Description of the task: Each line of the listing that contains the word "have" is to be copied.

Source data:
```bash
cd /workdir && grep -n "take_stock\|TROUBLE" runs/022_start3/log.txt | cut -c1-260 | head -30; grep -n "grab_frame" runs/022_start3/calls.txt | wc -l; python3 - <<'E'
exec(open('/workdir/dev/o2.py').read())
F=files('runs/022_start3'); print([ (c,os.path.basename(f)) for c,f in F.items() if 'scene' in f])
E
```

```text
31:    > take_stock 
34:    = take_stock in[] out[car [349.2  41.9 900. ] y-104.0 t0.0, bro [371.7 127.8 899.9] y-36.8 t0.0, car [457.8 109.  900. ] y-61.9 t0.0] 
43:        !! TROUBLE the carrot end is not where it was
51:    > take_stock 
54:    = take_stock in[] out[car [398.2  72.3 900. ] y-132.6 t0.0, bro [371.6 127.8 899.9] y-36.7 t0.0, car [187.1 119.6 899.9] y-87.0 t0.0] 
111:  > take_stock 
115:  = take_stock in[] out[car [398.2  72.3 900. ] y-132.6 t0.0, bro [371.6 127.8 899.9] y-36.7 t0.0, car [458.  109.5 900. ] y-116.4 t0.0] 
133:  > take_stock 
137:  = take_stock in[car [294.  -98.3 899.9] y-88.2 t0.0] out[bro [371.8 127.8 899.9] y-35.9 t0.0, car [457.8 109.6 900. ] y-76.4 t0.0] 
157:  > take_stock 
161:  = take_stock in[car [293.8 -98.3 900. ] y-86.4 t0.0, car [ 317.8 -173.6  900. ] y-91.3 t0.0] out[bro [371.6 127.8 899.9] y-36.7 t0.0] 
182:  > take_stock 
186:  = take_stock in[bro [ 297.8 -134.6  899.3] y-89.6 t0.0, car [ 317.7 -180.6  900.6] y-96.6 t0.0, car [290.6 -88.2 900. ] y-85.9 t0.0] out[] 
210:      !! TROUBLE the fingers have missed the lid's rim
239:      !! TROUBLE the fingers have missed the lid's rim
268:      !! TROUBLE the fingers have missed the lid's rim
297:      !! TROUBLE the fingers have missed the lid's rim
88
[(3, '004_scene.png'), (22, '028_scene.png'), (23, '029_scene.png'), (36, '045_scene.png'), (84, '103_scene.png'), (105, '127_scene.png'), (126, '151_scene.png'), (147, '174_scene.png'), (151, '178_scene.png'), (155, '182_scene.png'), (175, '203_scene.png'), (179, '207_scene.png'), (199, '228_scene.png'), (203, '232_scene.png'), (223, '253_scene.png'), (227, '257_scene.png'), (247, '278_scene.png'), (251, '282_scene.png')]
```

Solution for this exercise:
210:      !! TROUBLE the fingers have missed the lid's rim
239:      !! TROUBLE the fingers have missed the lid's rim
268:      !! TROUBLE the fingers have missed the lid's rim
297:      !! TROUBLE the fingers have missed the lid's rim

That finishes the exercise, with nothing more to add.